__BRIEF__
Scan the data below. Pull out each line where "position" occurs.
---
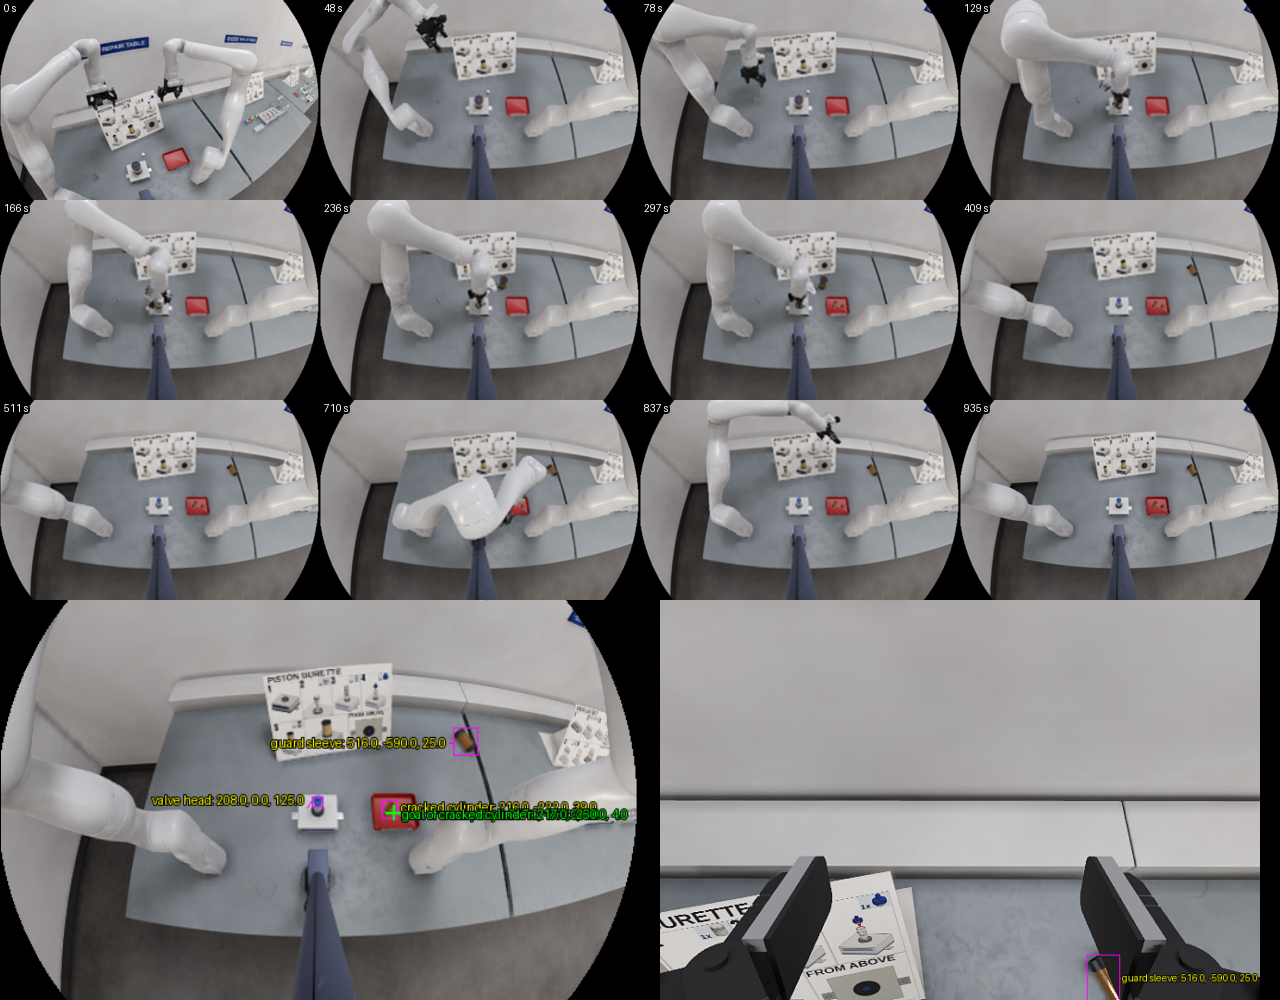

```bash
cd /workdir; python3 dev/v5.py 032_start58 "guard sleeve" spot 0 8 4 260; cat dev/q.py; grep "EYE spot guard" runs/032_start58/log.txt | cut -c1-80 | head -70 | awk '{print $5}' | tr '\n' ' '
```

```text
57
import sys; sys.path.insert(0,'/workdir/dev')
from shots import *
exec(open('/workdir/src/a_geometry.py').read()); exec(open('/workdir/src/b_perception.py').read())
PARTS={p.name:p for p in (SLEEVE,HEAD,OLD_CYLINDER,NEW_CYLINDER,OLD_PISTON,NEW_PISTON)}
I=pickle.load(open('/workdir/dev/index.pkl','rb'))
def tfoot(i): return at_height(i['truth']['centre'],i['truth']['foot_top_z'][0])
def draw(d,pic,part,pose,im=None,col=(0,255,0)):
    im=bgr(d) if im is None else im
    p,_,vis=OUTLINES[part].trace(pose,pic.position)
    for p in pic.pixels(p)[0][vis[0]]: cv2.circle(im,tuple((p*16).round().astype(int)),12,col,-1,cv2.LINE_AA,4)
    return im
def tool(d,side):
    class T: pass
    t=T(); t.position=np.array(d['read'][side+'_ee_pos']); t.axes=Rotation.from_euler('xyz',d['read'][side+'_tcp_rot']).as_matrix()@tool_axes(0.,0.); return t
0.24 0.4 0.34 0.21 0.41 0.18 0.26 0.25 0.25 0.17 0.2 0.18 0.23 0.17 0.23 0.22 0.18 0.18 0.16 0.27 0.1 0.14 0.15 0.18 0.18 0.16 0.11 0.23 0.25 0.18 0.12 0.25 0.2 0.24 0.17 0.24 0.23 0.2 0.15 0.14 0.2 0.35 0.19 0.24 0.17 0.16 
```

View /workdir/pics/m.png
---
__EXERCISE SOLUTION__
    p,_,vis=OUTLINES[part].trace(pose,pic.position)
    t=T(); t.position=np.array(d['read'][side+'_ee_pos']); t.axes=Rotation.from_euler('xyz',d['read'][side+'_tcp_rot']).as_matrix()@tool_axes(0.,0.); return t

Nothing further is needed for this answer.